Все сорок минут, пока они ехали, Костыльков думал о том, кто мог принести эту злосчастную бутылку. Без ведома домашних в дом никто проникнуть не мог, значит, кто-то из своих. В любом случае Света или Настя знают ответ на этот вопрос.

– Приехали. – Бонза прервал раздумья Костылькова, остановившись у ворот в жилой комплекс.

– Спасибо, Аркадьич. – Костыльков протянул ему руку и, попрощавшись, вышел из машины.

Как только он вошёл в подъезд, сразу ощутил прилив сил.
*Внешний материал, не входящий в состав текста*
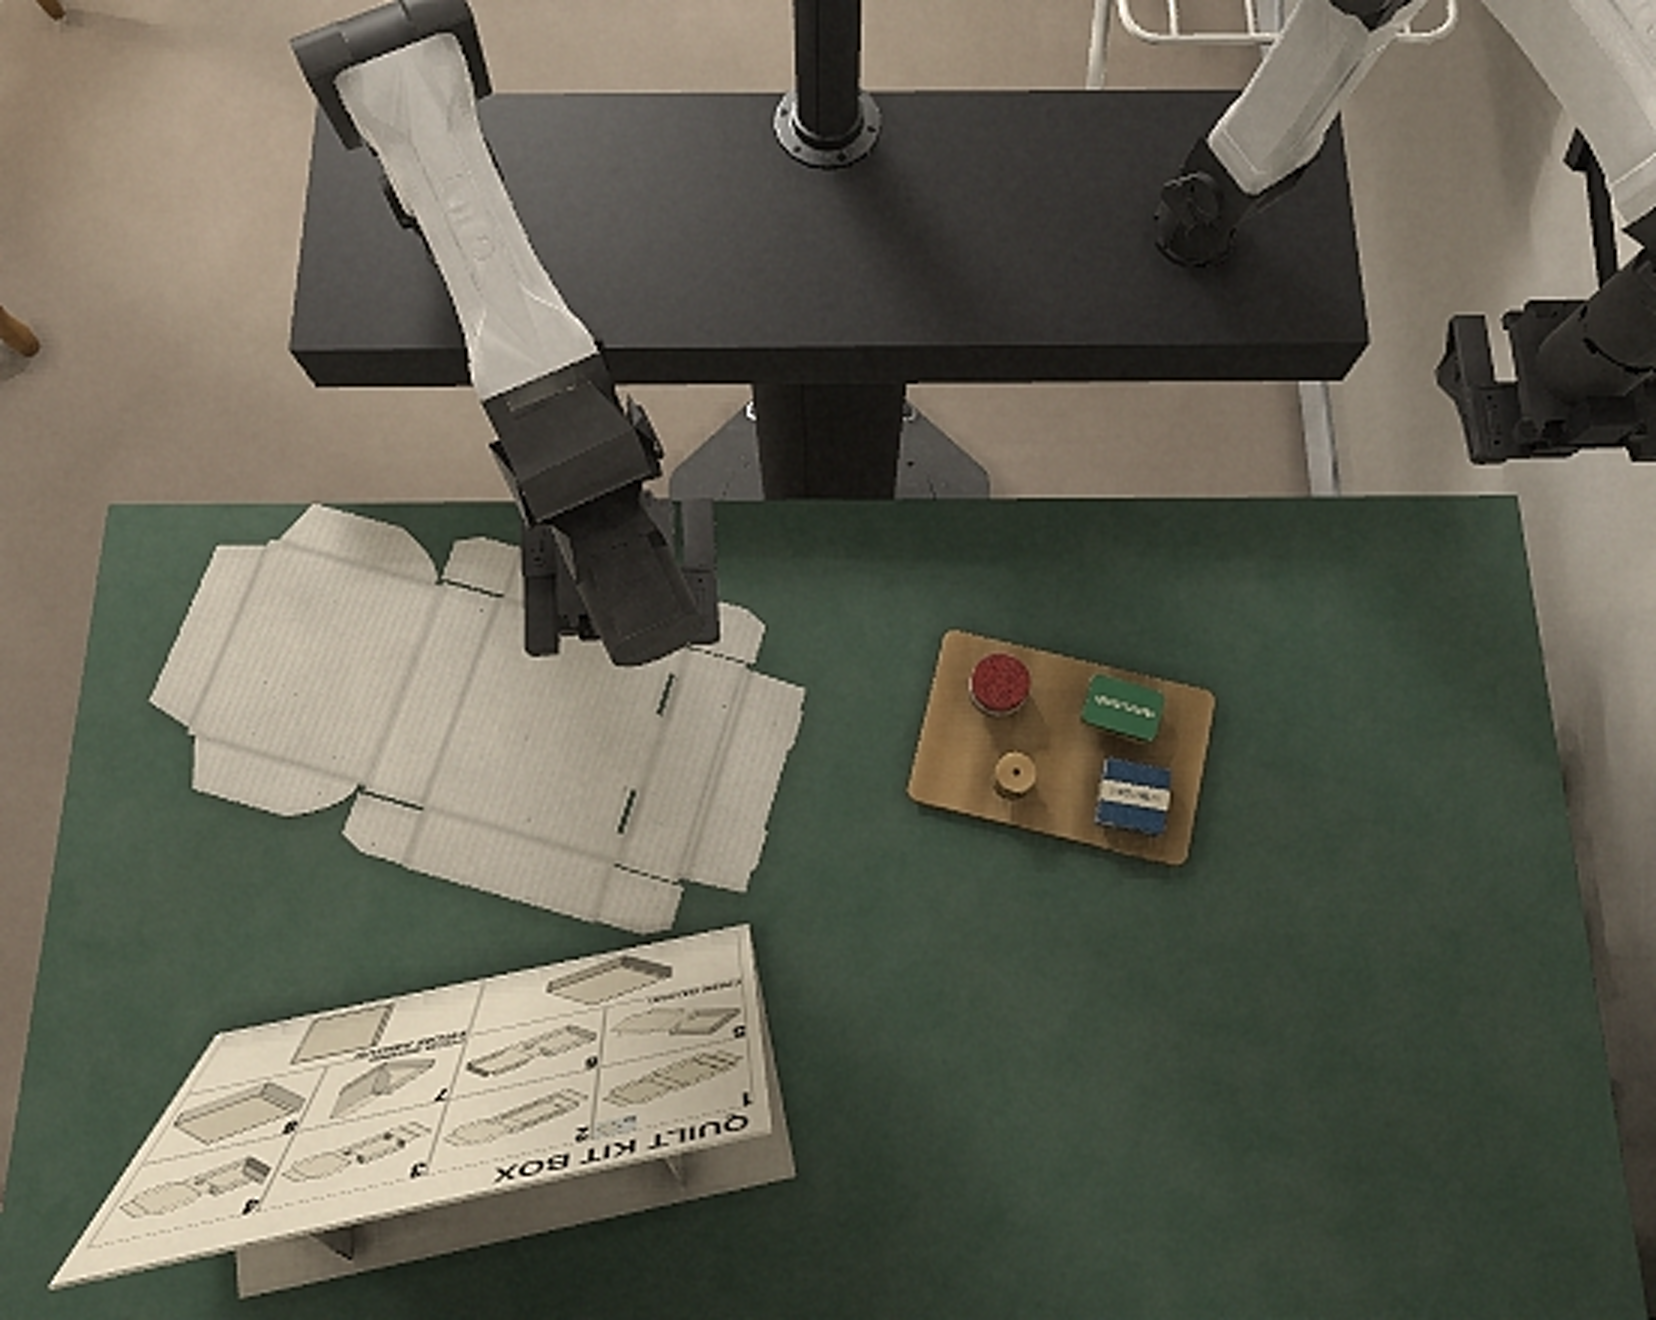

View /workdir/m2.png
Он соскучился по дому и семье. Перепрыгивая через несколько ступенек, Костыльков на ходу достал ключи и за несколько секунд добрался до своей квартиры. Замки были смазаны идеально, поэтому открыть дверь получилось бесшумно. Он услышал негромкий голос жены, разговаривающей где-то на кухне. Не снимая обуви, прошёл на звук и встал как вкопанный, увидев, как его Света и Моцарт завтракают на кухне и мило что-то обсуждают.

С закипающей злостью он просто стоял и наблюдал. Они даже не сразу заметили его, продолжая пить чай из сервиза, который достался Костылькову ещё от деда.